DS: iPad juga tentunya menjadi salah satu kelebihan yang akan ditawarkan Papataka, saya lihat juga sudah ada gambar iPad, ada perkembangan yang bisa di share, karena saya yakin trend iPad akan lumayan heboh kalau sudah tersedia secara 'resmi' atau lebih murah dari yang sekarang ada.
P: Di atas saya sudah berbicara tentang iPad dan eReader. In any case, papataka.com men-support iPad. Papataka.com sedang membuat aplikasi supaya e-books kami bisa di baca di iPad.

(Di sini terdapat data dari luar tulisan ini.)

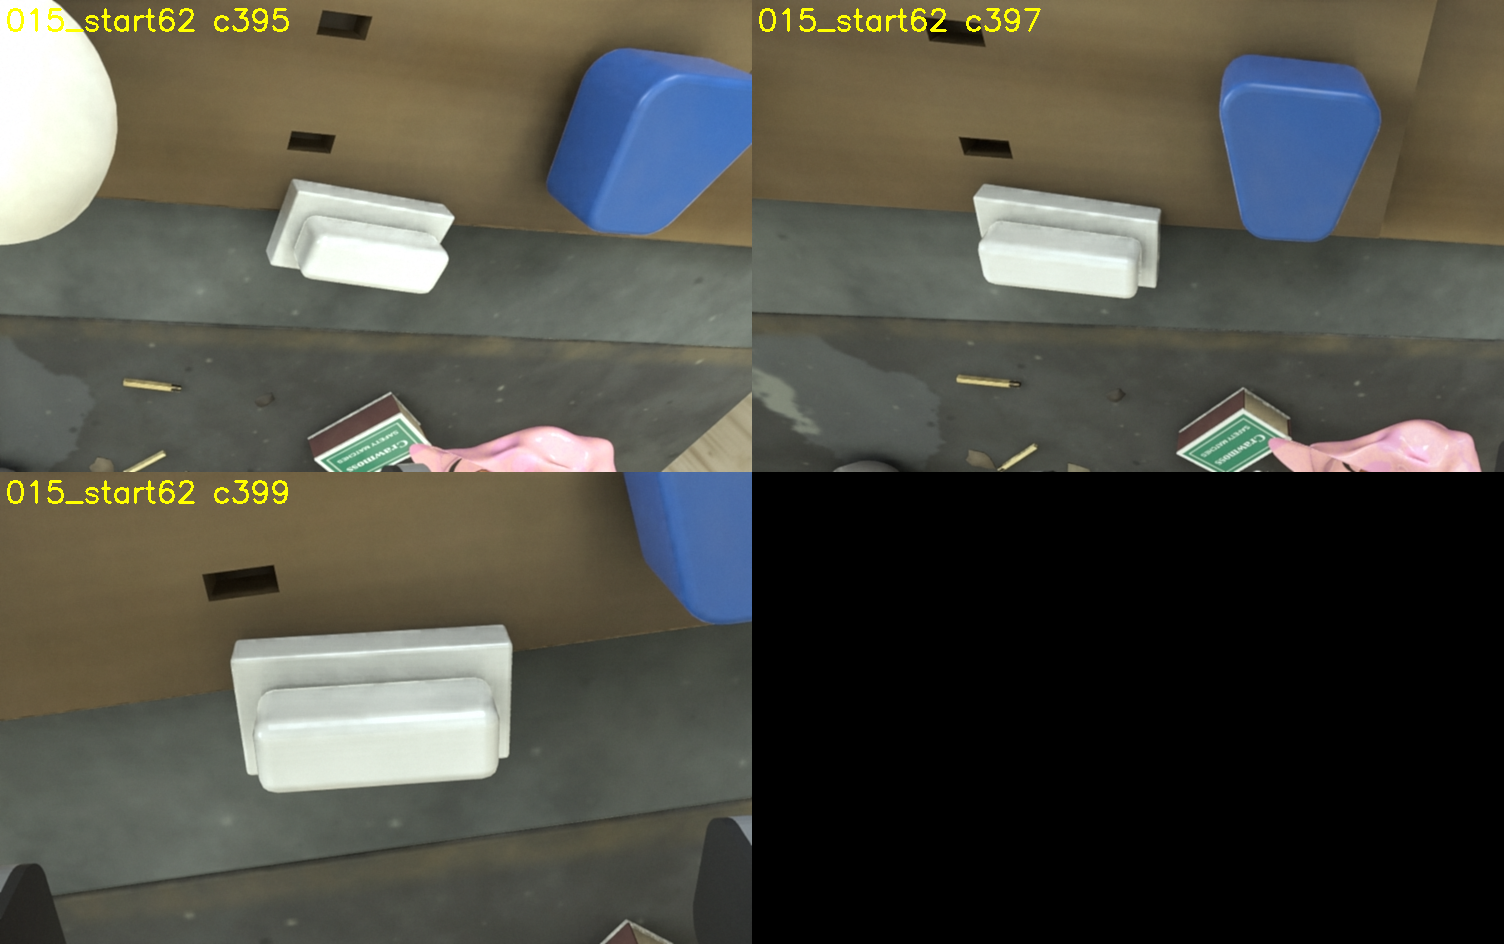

DS: Pertumbuhan internet lokal sangat pesat, bagaimana pendapat Papataka tentang hal ini?
P: Fantastik. Indonesia termasuk ke dalam TOP 5 pengguna Face Book dan Twitter di dunia.

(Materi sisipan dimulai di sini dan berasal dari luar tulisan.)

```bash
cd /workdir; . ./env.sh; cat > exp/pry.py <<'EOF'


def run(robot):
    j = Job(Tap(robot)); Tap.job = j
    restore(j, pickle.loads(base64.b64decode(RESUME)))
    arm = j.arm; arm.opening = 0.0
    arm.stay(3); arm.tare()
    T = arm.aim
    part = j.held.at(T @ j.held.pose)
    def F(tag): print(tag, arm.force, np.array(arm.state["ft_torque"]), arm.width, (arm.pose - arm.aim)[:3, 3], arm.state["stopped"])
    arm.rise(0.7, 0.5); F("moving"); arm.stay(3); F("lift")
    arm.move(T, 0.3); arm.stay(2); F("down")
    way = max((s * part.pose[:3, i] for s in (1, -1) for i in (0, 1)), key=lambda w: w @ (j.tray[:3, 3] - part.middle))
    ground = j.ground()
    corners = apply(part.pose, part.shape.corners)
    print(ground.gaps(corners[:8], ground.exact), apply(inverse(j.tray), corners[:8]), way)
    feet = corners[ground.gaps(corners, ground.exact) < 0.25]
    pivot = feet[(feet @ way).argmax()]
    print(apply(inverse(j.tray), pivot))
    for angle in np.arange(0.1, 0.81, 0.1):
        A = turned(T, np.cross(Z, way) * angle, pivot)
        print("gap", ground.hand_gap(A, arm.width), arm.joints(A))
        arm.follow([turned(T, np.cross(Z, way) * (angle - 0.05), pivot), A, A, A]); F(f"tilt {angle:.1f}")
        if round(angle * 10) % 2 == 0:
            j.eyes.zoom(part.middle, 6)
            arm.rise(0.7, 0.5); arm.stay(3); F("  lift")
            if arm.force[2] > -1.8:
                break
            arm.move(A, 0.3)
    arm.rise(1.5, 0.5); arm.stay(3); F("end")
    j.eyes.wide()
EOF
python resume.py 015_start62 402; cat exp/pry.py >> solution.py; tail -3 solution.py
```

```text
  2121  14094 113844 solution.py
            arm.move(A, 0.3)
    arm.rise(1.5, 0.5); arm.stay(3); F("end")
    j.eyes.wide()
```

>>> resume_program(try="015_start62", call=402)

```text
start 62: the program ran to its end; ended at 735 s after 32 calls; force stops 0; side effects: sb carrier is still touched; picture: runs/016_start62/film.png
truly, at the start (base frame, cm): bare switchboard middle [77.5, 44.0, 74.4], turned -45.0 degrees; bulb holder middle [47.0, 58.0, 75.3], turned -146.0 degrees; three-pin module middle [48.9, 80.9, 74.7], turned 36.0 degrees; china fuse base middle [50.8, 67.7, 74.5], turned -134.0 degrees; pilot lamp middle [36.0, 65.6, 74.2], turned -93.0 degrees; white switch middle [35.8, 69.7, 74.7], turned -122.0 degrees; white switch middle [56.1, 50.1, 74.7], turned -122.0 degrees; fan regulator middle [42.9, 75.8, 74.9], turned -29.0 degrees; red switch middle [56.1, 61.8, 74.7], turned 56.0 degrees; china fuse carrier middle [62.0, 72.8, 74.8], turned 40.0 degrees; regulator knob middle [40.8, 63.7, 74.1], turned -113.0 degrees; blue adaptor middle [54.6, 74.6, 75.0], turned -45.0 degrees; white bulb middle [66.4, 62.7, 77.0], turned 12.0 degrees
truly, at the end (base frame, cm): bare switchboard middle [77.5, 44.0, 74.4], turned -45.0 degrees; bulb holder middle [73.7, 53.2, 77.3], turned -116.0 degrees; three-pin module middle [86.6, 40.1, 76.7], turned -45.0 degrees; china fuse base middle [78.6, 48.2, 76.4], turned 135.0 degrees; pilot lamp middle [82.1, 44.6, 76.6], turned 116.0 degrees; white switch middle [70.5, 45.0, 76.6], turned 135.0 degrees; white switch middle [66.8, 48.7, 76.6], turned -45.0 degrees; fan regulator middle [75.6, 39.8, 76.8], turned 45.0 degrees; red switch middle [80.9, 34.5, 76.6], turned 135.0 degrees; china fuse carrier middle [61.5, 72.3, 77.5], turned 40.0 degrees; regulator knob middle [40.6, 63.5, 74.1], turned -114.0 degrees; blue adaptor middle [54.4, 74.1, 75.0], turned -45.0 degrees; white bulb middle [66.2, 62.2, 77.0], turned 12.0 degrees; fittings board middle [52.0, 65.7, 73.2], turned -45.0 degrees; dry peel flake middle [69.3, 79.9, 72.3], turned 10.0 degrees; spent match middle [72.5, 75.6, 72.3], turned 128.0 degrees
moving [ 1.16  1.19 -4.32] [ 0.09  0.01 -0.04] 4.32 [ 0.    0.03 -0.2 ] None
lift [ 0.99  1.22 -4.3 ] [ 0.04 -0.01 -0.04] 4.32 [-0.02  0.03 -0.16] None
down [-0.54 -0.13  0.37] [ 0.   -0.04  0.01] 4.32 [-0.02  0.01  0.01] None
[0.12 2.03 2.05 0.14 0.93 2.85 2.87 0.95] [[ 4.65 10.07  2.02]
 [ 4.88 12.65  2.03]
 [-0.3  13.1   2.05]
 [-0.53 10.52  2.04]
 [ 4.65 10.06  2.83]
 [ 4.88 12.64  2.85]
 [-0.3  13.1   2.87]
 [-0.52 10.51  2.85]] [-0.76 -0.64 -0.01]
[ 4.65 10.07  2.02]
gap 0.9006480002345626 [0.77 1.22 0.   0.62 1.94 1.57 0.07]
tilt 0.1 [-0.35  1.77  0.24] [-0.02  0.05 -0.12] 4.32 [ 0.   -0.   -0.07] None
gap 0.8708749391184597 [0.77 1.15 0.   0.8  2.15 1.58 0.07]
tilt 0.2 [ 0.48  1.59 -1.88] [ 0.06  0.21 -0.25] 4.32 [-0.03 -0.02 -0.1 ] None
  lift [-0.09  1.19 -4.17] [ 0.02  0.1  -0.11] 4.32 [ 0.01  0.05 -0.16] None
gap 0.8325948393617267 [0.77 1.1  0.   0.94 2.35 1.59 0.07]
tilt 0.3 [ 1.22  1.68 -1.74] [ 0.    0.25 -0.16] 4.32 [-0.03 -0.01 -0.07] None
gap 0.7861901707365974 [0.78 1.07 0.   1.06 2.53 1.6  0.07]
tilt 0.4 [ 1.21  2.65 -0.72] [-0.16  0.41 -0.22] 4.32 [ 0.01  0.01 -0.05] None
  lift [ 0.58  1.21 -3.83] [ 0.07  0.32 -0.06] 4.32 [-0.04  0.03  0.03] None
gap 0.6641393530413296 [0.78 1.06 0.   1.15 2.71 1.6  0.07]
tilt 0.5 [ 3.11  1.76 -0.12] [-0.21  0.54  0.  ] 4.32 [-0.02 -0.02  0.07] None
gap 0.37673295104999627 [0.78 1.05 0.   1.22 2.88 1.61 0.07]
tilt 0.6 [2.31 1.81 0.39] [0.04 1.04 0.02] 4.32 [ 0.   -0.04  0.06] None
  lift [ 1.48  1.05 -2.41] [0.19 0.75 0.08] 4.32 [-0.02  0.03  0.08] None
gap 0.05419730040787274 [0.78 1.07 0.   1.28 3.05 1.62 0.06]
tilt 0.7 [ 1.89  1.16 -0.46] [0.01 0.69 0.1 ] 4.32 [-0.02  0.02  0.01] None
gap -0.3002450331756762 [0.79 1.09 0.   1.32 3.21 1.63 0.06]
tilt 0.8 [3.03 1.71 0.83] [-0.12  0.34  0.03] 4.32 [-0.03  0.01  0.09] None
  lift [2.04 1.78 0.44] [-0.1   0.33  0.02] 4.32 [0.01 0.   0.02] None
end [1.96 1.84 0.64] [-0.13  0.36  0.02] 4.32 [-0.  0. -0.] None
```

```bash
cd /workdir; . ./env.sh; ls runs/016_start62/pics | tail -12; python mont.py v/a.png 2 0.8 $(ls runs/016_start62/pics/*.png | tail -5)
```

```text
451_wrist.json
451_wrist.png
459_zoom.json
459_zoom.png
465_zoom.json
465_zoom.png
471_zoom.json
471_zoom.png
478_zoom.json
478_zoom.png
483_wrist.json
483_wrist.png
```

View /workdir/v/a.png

DS: Ada pesan atau saran untuk startup lokal dan para praktisi internet kita?
P: We are really no expert, bukan pada tempatnya kita mengajari, tapi dalam management meeting kita selalu saling mengingatkan untuk:
Be positive
Be realistic
Kerja keras!!
Saya sendiri berharap koleksi untuk buku digital lokal cepat terealisasi di Papataka, karena untuk user kebanyakan, buku lokal masih mendominasi, dan bisa jadi ujian sebenarnya adalah ketika Papataka masuk ke pasar buku lokal, tapi untuk tujuan memberikan harga yang lebih murah untuk buku impor terbaru serta mengembangkan dunia baca dan dunia buku secara luas yang ramah teknologi terbaru, Papataka bisa menjadi salah satu jawabannya.
Untuk mencoba layanan Papataka, serta melakukan test akan tampilan e-book di personal computer, anda bisa mengunduh buku gratis yang disediakan Papataka, dengan menggunakan Adobe Digital Edition, yang juga bisa diunduh secara gratis, setelah anda mendaftarkan diri untuk mempunyai Adobe account.
Ok, Papataka kini telah memasuki tahap selanjutnya dari perjalanan mereka, meski masih dalam taraf beta, tetapi transaksi telah bisa dilakukan, bagaimana pendapat anda tentang Papataka? Apakah mereka bisa terus mengembangkan diri di masa mendatang? Mari share pendapat anda pada kolom komentar.
PS: Pada tulisan saya terdahulu tentang Papataka, ada koreksi yang saya dapatkan dari pihak Papataka, yaitu iRiver Story adalah buatan iRiver Corporation, Korea, bukan buatan Sony Inc.